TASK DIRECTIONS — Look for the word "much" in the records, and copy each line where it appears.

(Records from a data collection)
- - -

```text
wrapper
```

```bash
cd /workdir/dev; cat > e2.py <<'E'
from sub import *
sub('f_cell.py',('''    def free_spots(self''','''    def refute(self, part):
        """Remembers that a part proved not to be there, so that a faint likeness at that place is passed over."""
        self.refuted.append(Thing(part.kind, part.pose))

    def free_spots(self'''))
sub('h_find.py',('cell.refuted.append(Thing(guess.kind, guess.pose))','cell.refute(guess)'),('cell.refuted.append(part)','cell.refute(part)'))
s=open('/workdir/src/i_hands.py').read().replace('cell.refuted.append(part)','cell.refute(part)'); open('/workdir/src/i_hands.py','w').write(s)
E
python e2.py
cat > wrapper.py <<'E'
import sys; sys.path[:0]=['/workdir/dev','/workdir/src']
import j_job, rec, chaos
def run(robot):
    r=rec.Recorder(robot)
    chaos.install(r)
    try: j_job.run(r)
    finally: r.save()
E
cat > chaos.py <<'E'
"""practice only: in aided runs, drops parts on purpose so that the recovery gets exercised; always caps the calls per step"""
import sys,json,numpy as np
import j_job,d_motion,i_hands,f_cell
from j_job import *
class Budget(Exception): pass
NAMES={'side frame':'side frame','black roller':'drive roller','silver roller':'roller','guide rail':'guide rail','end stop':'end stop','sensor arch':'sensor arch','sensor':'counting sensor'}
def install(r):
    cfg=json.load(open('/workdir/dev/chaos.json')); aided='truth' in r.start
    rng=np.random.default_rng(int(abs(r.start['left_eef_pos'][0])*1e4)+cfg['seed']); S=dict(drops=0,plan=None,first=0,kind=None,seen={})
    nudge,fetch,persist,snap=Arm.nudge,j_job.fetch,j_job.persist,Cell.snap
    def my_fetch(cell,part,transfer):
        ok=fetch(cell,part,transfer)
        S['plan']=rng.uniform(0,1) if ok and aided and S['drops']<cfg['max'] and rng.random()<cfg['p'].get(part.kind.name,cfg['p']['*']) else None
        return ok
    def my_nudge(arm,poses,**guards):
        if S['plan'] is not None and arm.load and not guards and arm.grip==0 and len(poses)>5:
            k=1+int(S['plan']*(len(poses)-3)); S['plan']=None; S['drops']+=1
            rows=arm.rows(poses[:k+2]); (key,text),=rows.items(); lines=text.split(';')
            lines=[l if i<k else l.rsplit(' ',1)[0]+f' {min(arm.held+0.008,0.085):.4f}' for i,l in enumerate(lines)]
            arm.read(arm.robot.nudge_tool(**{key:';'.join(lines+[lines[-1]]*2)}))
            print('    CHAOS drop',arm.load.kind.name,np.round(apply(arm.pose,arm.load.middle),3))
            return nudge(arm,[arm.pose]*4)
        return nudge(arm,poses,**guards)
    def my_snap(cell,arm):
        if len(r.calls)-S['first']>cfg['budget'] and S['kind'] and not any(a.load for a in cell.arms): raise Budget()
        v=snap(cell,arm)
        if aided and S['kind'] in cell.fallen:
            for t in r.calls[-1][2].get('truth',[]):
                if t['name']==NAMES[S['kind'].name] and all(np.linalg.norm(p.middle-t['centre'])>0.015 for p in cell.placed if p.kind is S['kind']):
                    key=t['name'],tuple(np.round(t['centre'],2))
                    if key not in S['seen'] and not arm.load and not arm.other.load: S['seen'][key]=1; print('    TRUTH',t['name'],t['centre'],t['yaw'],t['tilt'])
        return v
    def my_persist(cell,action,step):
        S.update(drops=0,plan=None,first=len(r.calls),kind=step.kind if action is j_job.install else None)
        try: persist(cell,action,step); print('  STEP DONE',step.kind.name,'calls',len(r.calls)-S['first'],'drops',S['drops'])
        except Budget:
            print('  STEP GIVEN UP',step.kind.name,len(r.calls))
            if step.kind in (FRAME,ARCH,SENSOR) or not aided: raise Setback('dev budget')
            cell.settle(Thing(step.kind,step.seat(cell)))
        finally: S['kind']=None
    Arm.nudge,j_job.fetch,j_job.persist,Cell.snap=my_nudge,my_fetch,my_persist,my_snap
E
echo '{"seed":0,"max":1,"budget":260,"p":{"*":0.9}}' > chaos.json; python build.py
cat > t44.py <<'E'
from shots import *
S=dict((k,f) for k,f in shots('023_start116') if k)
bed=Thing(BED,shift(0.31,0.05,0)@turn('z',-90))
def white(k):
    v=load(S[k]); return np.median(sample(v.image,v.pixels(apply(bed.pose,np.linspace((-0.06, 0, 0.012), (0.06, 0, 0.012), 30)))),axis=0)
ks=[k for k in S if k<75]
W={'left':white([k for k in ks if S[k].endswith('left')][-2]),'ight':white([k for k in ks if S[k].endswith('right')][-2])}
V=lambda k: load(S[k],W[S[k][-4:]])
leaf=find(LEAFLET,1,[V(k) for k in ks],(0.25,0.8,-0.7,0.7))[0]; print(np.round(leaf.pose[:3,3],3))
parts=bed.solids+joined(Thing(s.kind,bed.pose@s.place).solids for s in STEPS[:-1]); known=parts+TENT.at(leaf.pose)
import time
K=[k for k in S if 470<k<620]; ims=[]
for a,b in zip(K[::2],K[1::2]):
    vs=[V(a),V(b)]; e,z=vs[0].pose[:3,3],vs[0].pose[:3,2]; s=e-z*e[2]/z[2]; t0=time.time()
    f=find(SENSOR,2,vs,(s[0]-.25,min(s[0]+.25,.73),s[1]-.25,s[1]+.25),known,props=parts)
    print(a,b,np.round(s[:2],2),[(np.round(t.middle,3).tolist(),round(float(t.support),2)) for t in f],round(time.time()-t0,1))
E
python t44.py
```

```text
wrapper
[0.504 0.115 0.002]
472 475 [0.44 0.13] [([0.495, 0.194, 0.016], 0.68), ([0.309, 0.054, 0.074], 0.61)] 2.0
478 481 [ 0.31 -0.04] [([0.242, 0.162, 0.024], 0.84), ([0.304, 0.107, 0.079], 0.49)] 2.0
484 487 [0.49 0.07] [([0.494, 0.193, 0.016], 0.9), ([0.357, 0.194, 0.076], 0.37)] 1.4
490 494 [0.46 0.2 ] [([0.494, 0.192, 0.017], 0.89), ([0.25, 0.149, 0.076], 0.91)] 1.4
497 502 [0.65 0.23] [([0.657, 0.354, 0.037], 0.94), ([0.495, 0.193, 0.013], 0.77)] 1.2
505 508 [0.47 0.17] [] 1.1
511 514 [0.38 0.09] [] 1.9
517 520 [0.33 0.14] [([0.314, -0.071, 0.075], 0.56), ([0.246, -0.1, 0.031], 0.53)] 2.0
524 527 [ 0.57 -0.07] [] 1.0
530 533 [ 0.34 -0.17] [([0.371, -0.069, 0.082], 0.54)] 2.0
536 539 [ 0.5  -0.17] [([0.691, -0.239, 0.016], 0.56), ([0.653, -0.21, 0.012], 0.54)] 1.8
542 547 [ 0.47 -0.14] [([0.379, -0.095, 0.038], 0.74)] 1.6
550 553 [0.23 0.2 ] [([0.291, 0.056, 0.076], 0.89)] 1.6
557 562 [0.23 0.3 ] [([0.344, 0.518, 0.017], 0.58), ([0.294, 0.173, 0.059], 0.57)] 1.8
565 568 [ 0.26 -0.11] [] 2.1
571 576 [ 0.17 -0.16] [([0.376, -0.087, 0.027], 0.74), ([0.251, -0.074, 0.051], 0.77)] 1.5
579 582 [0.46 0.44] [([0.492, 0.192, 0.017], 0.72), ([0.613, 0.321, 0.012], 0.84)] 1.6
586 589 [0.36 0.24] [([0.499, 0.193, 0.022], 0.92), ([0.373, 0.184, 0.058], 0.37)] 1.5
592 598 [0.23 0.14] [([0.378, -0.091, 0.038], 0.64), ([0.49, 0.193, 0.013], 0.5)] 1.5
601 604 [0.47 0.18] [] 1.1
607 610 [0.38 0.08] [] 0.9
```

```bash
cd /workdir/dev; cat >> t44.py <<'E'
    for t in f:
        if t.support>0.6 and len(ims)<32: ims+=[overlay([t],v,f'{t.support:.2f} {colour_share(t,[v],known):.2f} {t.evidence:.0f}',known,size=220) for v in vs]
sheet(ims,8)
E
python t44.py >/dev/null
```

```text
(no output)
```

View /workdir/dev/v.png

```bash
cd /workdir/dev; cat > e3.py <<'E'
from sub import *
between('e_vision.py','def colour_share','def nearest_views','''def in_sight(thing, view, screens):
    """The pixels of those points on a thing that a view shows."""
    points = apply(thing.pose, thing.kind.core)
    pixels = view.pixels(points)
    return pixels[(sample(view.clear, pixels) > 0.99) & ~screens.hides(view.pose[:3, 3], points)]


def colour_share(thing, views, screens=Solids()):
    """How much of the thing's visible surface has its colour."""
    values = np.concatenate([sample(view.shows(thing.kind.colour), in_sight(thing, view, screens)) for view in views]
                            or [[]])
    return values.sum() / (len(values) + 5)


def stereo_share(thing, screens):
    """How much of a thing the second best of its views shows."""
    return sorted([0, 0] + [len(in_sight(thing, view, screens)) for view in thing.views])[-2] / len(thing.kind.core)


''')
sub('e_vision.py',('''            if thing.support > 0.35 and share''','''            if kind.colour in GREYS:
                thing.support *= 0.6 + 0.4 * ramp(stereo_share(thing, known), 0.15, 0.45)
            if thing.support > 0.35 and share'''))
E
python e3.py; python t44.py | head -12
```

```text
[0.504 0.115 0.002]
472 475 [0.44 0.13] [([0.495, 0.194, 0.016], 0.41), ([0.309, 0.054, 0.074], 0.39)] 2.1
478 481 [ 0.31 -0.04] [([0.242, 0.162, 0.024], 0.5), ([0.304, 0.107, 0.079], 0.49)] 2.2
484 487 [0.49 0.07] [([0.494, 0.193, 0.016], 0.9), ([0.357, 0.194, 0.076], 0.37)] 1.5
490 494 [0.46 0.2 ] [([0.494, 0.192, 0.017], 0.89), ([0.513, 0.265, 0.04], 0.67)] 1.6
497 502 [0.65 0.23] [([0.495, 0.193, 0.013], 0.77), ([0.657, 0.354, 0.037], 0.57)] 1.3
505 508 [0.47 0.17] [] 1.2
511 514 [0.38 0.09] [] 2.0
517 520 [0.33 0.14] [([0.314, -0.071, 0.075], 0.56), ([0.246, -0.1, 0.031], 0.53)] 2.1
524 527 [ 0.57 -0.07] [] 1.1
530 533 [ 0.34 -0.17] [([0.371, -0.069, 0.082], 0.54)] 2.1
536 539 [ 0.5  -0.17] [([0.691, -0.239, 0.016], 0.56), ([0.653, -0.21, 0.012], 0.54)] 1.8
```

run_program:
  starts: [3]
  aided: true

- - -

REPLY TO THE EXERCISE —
    """How much of the thing's visible surface has its colour."""
    """How much of a thing the second best of its views shows."""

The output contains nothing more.